In the frantic pace of marriage equality litigation nationwide, other key developments are:
The State of Utah filed its petition for Supreme Court review of the 10th Circuit Court of Appeals decision striking down its same-sex marriage ban: Gay City News’ Arthur S. Leonard said the petition, filed by Governor Gary Herbert and Attorney General Sean Reyes, both Republicans, “is well-calculated to persuade the high court that they should take the case. They have positioned this as a federalism case, their main pitch being that the task of defining marriage is left under our constitutional scheme to the states, and that federal courts should not dictate how that term is to be defined.”
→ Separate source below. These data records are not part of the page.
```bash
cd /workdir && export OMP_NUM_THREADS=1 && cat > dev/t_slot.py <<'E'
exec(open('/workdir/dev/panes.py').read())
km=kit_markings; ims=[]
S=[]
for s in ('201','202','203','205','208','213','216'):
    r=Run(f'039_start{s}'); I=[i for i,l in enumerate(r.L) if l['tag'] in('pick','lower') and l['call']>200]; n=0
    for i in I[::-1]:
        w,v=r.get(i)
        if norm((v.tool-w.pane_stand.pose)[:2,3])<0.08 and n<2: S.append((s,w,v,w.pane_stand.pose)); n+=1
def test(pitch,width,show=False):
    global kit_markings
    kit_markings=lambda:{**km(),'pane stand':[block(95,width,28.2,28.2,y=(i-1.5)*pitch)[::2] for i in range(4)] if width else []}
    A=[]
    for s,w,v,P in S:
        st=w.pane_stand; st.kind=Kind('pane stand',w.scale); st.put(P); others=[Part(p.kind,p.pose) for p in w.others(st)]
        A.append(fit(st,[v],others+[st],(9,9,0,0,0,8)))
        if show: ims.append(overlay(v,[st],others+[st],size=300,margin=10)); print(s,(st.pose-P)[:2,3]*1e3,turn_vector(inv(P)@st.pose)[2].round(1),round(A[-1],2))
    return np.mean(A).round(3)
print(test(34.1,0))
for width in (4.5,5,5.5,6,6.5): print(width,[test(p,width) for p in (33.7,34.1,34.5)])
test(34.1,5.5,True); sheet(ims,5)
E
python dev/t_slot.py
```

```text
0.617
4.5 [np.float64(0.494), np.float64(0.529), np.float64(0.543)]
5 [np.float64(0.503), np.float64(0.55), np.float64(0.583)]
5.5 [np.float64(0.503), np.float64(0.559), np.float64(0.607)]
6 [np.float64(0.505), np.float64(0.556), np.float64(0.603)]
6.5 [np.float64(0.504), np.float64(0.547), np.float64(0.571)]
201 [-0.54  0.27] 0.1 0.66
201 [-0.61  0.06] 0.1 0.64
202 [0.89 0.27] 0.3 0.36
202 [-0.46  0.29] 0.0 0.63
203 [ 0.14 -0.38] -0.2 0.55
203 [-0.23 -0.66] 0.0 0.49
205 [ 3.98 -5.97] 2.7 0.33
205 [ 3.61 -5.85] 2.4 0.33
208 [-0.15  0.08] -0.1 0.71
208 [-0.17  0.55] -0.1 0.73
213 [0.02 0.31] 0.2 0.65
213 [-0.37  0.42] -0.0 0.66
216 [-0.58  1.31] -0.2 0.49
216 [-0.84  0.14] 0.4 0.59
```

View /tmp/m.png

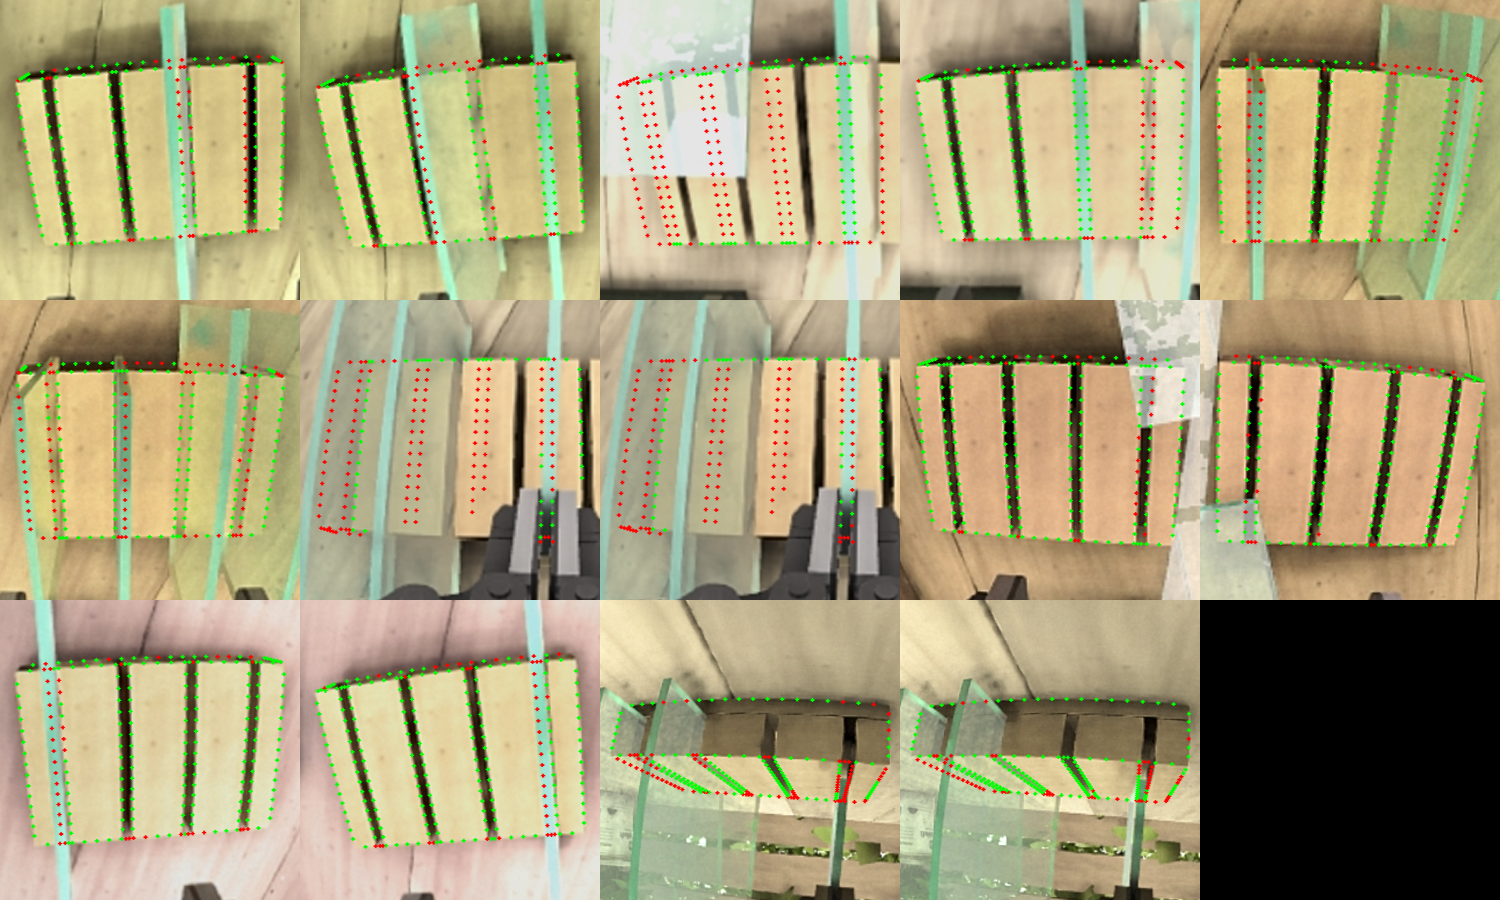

Virginia’s Democratic attorney general, Mark Herring, who opposes his state’s ban, indicated he will file a petition on August 8 seeking Supreme Court review of the Fourth Circuit ruling that struck it down. Jumping the gun on the ban’s defenders, Herring clearly hopes to get the case before the high court as it decides which of the numerous federal challenges to hear in the term beginning in October. Should the Virginia case be granted review, it will give State Solicitor General Stuart Raphael, who argued very effectively before the Fourth Circuit, the chance to frame the marriage equality issue before the Supreme Court.
The Colorado Supreme Court put an end to gay marriages in Boulder on July 29. Due to an editing error, our reporting in the last issue incorrectly stated that a July 18 ruling from that state’s high court halted all localities from issuing licenses in response to state and federal rulings striking down that state’s same-sex marriage ban (those rulings are now under appeal). In fact, the earlier order did not apply to Boulder, which continued issuing licenses until the second order came down from the State Supreme Court.
Following a July 17 Monroe County ruling striking down Florida’s gay marriage ban, three more state judges there ––in Dade, Broward, and Palm Beach Counties –– reached similar conclusions. Three of the four rulings were stayed, the fourth was a narrow ruling related to a specific estate matter on which the judge issued an order, with no immediate broader implications.